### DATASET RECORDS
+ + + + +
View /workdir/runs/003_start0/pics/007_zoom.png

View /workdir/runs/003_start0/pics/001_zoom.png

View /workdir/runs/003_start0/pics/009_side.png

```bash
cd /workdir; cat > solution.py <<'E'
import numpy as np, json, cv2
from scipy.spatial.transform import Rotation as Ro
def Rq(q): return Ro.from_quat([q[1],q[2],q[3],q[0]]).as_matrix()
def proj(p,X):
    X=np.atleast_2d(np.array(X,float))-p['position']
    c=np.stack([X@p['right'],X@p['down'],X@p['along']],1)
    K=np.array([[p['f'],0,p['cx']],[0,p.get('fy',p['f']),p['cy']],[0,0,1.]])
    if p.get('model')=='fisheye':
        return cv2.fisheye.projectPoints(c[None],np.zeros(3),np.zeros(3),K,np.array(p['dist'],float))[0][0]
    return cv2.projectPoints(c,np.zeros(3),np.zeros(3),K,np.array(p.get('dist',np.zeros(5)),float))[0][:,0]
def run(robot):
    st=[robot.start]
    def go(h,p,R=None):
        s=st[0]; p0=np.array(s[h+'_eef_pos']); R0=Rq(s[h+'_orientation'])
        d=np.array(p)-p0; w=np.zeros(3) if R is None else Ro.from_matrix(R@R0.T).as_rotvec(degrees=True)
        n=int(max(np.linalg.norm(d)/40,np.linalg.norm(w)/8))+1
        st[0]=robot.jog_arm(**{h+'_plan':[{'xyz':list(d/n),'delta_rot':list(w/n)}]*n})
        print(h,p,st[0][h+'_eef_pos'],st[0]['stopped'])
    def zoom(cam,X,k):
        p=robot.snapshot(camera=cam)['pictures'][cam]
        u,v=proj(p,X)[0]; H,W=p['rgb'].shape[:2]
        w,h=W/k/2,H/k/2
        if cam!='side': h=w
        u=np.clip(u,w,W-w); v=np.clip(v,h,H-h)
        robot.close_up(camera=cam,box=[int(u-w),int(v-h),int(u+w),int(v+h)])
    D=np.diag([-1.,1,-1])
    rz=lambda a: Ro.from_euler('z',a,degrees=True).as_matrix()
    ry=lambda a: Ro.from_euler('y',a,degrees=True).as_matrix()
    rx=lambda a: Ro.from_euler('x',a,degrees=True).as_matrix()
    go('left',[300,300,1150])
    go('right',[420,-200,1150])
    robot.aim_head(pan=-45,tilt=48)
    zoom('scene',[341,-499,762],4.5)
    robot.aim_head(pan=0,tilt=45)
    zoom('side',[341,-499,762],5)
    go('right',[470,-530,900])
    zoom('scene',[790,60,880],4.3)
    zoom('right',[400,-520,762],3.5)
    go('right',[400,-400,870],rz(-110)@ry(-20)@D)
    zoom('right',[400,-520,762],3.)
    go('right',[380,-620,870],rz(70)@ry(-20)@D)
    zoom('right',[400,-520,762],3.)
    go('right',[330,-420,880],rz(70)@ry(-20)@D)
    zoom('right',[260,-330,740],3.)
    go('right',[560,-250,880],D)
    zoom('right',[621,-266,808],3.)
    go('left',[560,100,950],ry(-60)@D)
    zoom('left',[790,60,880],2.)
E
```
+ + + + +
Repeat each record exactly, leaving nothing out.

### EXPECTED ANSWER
View /workdir/runs/003_start0/pics/007_zoom.png

View /workdir/runs/003_start0/pics/001_zoom.png

View /workdir/runs/003_start0/pics/009_side.png

```bash
cd /workdir; cat > solution.py <<'E'
import numpy as np, json, cv2
from scipy.spatial.transform import Rotation as Ro
def Rq(q): return Ro.from_quat([q[1],q[2],q[3],q[0]]).as_matrix()
def proj(p,X):
    X=np.atleast_2d(np.array(X,float))-p['position']
    c=np.stack([X@p['right'],X@p['down'],X@p['along']],1)
    K=np.array([[p['f'],0,p['cx']],[0,p.get('fy',p['f']),p['cy']],[0,0,1.]])
    if p.get('model')=='fisheye':
        return cv2.fisheye.projectPoints(c[None],np.zeros(3),np.zeros(3),K,np.array(p['dist'],float))[0][0]
    return cv2.projectPoints(c,np.zeros(3),np.zeros(3),K,np.array(p.get('dist',np.zeros(5)),float))[0][:,0]
def run(robot):
    st=[robot.start]
    def go(h,p,R=None):
        s=st[0]; p0=np.array(s[h+'_eef_pos']); R0=Rq(s[h+'_orientation'])
        d=np.array(p)-p0; w=np.zeros(3) if R is None else Ro.from_matrix(R@R0.T).as_rotvec(degrees=True)
        n=int(max(np.linalg.norm(d)/40,np.linalg.norm(w)/8))+1
        st[0]=robot.jog_arm(**{h+'_plan':[{'xyz':list(d/n),'delta_rot':list(w/n)}]*n})
        print(h,p,st[0][h+'_eef_pos'],st[0]['stopped'])
    def zoom(cam,X,k):
        p=robot.snapshot(camera=cam)['pictures'][cam]
        u,v=proj(p,X)[0]; H,W=p['rgb'].shape[:2]
        w,h=W/k/2,H/k/2
        if cam!='side': h=w
        u=np.clip(u,w,W-w); v=np.clip(v,h,H-h)
        robot.close_up(camera=cam,box=[int(u-w),int(v-h),int(u+w),int(v+h)])
    D=np.diag([-1.,1,-1])
    rz=lambda a: Ro.from_euler('z',a,degrees=True).as_matrix()
    ry=lambda a: Ro.from_euler('y',a,degrees=True).as_matrix()
    rx=lambda a: Ro.from_euler('x',a,degrees=True).as_matrix()
    go('left',[300,300,1150])
    go('right',[420,-200,1150])
    robot.aim_head(pan=-45,tilt=48)
    zoom('scene',[341,-499,762],4.5)
    robot.aim_head(pan=0,tilt=45)
    zoom('side',[341,-499,762],5)
    go('right',[470,-530,900])
    zoom('scene',[790,60,880],4.3)
    zoom('right',[400,-520,762],3.5)
    go('right',[400,-400,870],rz(-110)@ry(-20)@D)
    zoom('right',[400,-520,762],3.)
    go('right',[380,-620,870],rz(70)@ry(-20)@D)
    zoom('right',[400,-520,762],3.)
    go('right',[330,-420,880],rz(70)@ry(-20)@D)
    zoom('right',[260,-330,740],3.)
    go('right',[560,-250,880],D)
    zoom('right',[621,-266,808],3.)
    go('left',[560,100,950],ry(-60)@D)
    zoom('left',[790,60,880],2.)
E
```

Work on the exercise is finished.